The Disingenuous Arguments Behind the One-Year Delay in Releasing the Sandy Hook 911 Calls

Today, nearly a year after Adam Lanza murdered 20
children and six adults at Sandy Hook Elementary School in Newtown,
Connecticut, the city finally released
recordings
of 911 calls made from the scene of that horrifying
crime. The long delay was due to opposition by State’s Attorney
Stephen Sedensky, who while overseeing the investigation of the
massacre became so concerned about the feelings of the victims’
families that he lost sight of his legal obligations.
Connecticut’s Freedom
of Information Act
 creates a presumption in favor of
making public records public, and Sedensky fell far short of
showing that the 911 recordings qualified for any of the
recognized exceptions. 

How far short? In his
November 26 order
 upholding the Connecticut Freedom of
Information Commission’s rejection of Sedensky’s bid to keep the
recordings under wraps, Superior Court Judge Eliot Prescott said
one of the prosecutor’s arguments “borders on the frivolous.” He
was referring to Sedensky’s claim that 911 calls, which are
routinely released by police in cases that attract public
attention, should be treated like “signed statements from
witnesses” taken as part of a criminal investigation.
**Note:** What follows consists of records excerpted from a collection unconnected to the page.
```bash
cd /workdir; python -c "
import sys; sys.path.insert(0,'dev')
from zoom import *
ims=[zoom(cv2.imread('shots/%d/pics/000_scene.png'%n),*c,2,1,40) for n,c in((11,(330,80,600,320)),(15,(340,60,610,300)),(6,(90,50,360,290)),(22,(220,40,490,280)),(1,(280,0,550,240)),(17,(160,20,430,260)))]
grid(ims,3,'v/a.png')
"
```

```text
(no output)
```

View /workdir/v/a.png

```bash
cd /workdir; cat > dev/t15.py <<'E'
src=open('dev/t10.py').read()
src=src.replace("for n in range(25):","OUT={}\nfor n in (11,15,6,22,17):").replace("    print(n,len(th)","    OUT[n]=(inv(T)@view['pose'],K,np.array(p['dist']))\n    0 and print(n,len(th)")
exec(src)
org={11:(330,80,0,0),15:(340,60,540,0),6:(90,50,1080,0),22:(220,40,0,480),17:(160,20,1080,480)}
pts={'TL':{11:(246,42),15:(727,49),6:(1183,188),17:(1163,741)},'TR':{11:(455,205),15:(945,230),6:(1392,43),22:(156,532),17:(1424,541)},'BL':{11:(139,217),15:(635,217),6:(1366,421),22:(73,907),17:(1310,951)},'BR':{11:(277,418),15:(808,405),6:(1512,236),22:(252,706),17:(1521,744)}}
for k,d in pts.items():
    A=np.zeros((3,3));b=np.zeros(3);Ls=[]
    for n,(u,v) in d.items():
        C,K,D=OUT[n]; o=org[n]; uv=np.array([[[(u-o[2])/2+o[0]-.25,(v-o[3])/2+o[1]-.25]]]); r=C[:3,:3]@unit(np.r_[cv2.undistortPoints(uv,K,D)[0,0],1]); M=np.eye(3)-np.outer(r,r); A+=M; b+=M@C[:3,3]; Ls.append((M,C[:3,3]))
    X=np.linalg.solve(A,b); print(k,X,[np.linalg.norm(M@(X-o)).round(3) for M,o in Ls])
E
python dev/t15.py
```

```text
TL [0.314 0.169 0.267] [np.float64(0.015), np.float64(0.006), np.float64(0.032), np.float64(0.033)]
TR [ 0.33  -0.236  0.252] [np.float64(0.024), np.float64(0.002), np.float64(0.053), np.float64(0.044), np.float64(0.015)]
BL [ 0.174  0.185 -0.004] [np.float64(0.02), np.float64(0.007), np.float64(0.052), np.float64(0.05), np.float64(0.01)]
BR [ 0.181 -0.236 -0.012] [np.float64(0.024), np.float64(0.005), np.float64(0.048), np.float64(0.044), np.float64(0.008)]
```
Prescott was similarly unimpressed by Sedensky’s claim that the
recordings would reveal the identities of previously unnamed
witnesses, subjecting them to “threat or intimidation.” Prescott
concluded that “the plaintiff has not come close to meeting his
burden to demonstrate that such circumstances exist in this case.”
Having listened to the calls, the judge noted that “only one
individual is mentioned by name, and there is nothing to suggest
his or her identity as a witness is currently unknown to the
public.” Furthermore, the only evidence Sedensky cited that such
exposure might result in threat or intimidation was a reference to
a man who lived across the street from the school and sheltered
children who escaped during Lanza’s attack. Sedensky said this Good
Samaritan was “bothered by what is going on in the media, in terms
of people writing things about him.”

Sedensky also argued that releasing the 911 recordings would
jeopardize “prospective law enforcement action.” What action might
that be, you may wonder, since the perpetrator killed himself
before police entered the school? Prescott wondered the same thing.
Sedensky argued that even if he did not plan to prosecute anyone
the case was not closed until he said it was, and releasing the
recordings before them would be unacceptably risky. “This court
disagrees with the plaintiff’s expansive definition of ‘law
enforcement action,'” Prescott wrote. “The plaintiff has cited no
legal authority for his broad characterization of the phrase.” Even
if a prosecution were possible, the judge observed, Sedensky had
not explained why letting the public hear the 911 calls would
compromise it.

Even more of a stretch was Sedensky’s argument that the 911
recordings constituted records of “child abuse” that by law had to
be kept confidential. As Prescott patiently shows, the statute on
which Sedensky relied very clearly refers to records kept by the
Department of Children and Families concerning child abuse by “(1)
a person responsible for such child’s health, welfare, or care, (2)
a person given access to the child by such responsible person, or
(3) a person entrusted with the care of a child.” The
confidentiality requirement does not apply to the murder of
children by total strangers, a kind of violence that is handled by
“the appropriate local law enforcement agency.”

On the whole, Prescott concluded, Sedensky’s arguments “lack
merit.” That is not surprising, since they were nothing more than
covers for his actual motive, which was to shield the parents of
Lanza’s victims from further pain. That impulse is understandable,
but it does not carve out an exception to the Freedom of
Information Act. If it did, police and prosecutors could suppress
information about crimes at will by arguing that releasing it would
cause victims or their survivors further suffering. Any decent
person feels for the families devastated by the Sandy Hook
massacre. But there is nothing admirable about Sedensky’s
willingness to sacrifice the rule of law, government transparency,
and freedom of the press on the altar of sympathy.